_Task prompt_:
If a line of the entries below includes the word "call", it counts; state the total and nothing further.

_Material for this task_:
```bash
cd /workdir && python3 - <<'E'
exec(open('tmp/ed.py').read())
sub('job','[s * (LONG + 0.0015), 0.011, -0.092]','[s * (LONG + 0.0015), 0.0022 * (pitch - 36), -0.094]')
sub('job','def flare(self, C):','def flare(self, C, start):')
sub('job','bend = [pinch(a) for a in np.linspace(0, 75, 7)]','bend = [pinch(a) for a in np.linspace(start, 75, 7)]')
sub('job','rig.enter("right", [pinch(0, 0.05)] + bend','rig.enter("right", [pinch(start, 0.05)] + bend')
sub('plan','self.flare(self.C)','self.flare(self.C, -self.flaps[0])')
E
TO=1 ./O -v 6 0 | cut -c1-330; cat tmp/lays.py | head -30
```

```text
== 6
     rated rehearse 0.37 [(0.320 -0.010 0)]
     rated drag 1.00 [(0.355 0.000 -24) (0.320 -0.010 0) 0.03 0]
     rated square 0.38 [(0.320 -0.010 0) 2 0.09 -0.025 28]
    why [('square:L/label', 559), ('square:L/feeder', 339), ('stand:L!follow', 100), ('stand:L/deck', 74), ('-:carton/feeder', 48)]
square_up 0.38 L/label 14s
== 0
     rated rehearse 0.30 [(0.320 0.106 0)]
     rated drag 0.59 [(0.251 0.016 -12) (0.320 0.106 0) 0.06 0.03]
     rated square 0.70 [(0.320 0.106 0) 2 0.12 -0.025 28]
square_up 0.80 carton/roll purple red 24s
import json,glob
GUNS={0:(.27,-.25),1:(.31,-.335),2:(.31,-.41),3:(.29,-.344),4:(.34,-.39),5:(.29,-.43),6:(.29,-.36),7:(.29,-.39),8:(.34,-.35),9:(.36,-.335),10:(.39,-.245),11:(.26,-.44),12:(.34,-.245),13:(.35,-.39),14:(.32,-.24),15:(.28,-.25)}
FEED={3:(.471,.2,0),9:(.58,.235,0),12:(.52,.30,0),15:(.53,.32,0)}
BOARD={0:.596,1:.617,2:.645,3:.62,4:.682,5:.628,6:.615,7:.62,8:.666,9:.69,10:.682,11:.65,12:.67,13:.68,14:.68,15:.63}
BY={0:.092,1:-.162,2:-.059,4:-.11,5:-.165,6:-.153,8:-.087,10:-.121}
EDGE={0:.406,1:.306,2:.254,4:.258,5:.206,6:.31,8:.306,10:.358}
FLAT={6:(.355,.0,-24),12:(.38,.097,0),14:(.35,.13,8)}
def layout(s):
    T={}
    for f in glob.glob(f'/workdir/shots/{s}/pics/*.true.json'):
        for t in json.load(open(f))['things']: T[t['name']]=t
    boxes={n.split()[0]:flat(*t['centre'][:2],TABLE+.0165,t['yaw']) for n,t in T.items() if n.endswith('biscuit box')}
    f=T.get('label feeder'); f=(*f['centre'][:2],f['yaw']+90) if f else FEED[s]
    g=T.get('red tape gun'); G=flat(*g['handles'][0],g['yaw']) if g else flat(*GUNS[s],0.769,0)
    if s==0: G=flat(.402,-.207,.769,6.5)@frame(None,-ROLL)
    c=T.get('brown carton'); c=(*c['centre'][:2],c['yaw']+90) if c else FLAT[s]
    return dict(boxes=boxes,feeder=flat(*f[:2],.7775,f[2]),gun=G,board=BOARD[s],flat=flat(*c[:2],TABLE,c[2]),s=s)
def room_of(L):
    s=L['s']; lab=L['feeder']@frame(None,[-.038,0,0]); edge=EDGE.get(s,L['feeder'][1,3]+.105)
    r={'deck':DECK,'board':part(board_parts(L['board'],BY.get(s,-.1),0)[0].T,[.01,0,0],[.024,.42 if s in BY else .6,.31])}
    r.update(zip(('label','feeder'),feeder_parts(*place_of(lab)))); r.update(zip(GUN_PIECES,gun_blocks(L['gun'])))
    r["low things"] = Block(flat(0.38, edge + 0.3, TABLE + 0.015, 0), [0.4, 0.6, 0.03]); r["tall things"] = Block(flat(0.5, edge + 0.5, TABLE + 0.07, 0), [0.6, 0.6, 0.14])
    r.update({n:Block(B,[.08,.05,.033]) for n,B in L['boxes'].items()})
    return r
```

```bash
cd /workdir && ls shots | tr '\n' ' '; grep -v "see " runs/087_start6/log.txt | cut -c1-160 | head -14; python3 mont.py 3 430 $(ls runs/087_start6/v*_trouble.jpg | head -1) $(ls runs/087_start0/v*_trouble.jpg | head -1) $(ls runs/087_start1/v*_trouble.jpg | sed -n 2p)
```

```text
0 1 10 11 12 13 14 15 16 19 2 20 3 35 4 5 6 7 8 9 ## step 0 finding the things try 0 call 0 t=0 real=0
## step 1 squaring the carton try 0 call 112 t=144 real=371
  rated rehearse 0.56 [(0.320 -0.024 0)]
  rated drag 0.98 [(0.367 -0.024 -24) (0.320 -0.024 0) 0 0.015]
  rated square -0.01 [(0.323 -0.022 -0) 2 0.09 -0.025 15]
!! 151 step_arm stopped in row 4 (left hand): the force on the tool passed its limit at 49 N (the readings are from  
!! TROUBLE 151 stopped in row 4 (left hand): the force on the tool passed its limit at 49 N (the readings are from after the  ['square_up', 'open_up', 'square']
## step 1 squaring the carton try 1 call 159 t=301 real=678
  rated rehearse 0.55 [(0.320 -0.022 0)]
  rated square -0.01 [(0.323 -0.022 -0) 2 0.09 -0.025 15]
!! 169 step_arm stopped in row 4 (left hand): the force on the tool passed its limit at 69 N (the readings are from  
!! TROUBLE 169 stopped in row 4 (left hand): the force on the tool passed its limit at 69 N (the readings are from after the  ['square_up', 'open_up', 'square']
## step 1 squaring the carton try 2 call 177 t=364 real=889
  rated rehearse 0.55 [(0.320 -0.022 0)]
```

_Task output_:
4